Douglas Murray’s Warning to the Jewish Community
Douglas Murray has written a very nice column on the Paris attacks: “Paris attacks: Leaders in two minds while Europe burns.” He points to the “multiculturalism has failed” statements of Angela Merkel and David Cameron—and that, despite no progress on integrating Muslims, Europe is now doubling down on a failed experiment. He points out that even though terrorism is confined to only very few Muslims, it has substantial support in the British Muslim community—at least 27% in a BBC poll, “with another 10 per cent saying they didn’t know whether they were sympathetic to the attackers or refusing to answer the question.” He is very clear that this is a top-down revolution with ever decreasing popular support.
But, then, almost nothing about the grand schemes of Europe’s political elites has made sense for some time. All are good at talking about how they will tackle problems “over there”. Few if any have any idea what to do about our problems “over here”.
He predicts that
the European public will migrate further and further to the political Right. And in reaction to this the European political class will migrate further and further to the Left. You can already see it. In Sweden one liberal newspaper editor responded to the latest polling triumphs by the until-recently pariah Sweden Democrats party by saying that he would be happy to flood Sweden with Islamic State fighters to punish the Swedish electorate for voting for the Sweden Democrats. That isn’t such an unusual instinct.
Assuming that this editor is an ethnic Swede (although most media in Sweden in Jewish-owned), this proposal is the most extreme version of altruistic punishment against one’s own people that I have ever contemplated. (Altruistic punishment is punishment of violators of a moral norm at cost to oneself; proneness to altruistic punishment to uphold moral norms is a key aspect of Western egalitarian individualism, typified, e.g., by the Puritan moral fervor against slavery that advocated punishing White Southerners on behalf of the freedom of Africans; see here, p. 101ff).

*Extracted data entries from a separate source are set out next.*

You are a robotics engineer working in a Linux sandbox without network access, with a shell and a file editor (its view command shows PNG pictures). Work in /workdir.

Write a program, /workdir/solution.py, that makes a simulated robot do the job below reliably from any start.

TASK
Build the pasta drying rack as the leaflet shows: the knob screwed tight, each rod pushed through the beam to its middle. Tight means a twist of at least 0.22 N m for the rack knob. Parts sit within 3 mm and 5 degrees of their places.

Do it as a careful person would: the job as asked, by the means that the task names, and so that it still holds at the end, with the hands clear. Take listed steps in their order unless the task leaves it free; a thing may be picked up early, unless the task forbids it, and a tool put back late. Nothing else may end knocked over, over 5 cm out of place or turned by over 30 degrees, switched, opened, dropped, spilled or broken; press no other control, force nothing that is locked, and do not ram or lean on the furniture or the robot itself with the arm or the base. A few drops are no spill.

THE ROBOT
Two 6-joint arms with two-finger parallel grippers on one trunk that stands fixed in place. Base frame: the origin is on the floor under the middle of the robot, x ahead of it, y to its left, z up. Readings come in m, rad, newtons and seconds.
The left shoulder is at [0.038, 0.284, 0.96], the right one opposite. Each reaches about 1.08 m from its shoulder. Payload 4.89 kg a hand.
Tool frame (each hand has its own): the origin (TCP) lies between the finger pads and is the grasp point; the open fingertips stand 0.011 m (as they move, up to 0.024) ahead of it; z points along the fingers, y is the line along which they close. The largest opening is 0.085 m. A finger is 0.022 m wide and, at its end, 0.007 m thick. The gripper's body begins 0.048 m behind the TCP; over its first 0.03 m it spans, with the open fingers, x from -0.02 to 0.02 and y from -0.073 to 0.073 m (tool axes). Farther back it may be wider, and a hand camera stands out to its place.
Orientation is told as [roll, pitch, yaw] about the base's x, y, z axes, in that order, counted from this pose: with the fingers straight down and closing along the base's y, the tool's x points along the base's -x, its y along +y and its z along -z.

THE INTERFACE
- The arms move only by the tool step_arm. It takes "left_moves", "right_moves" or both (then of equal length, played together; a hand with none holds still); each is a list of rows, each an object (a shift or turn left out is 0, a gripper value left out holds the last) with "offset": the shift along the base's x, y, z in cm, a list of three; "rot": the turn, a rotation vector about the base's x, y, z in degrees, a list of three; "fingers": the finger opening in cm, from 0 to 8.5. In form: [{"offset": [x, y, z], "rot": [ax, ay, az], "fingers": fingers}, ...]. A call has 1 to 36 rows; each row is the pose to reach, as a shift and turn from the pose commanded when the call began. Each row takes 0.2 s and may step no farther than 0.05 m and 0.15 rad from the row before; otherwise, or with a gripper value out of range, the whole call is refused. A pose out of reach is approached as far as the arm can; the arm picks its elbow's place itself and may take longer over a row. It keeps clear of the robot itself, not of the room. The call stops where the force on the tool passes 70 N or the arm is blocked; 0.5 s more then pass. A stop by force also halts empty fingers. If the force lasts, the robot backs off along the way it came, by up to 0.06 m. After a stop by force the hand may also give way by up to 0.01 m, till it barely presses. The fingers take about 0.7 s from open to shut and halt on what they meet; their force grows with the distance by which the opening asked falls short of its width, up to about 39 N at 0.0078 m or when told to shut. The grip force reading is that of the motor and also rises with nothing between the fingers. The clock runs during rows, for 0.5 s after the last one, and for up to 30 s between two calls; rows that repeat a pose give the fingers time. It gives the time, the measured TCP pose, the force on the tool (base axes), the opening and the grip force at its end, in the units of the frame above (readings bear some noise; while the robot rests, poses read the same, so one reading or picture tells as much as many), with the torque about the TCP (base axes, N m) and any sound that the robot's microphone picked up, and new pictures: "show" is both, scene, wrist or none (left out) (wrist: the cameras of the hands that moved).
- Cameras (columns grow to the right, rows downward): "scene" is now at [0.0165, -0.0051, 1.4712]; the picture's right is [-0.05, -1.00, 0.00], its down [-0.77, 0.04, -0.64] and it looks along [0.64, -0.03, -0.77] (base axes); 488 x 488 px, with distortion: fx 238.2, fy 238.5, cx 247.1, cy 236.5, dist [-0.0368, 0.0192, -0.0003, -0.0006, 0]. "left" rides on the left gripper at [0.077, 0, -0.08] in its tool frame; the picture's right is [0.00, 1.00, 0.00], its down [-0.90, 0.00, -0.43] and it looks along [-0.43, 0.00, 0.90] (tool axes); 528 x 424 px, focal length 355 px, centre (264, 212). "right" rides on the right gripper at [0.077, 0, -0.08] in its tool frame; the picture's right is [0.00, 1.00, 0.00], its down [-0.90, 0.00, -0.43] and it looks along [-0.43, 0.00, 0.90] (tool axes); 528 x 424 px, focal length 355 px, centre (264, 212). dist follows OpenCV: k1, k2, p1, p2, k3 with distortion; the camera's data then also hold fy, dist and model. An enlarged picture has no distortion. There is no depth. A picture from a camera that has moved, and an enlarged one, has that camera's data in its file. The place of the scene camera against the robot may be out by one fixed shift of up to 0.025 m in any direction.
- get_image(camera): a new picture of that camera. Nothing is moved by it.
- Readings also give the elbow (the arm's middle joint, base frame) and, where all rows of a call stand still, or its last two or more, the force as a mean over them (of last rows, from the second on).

It is the same instinct that made one female refugee aid worker and her colleagues hush up her recent rape at the hands of some recent arrivals. They feared that mentioning the rape might exacerbate anti-immigrant sentiment in Europe. This instinct fears that Europeans are far-right extremists just waiting to break out, and the sad irony that only by treating them in such a way for such a long time could anyone ever make them so.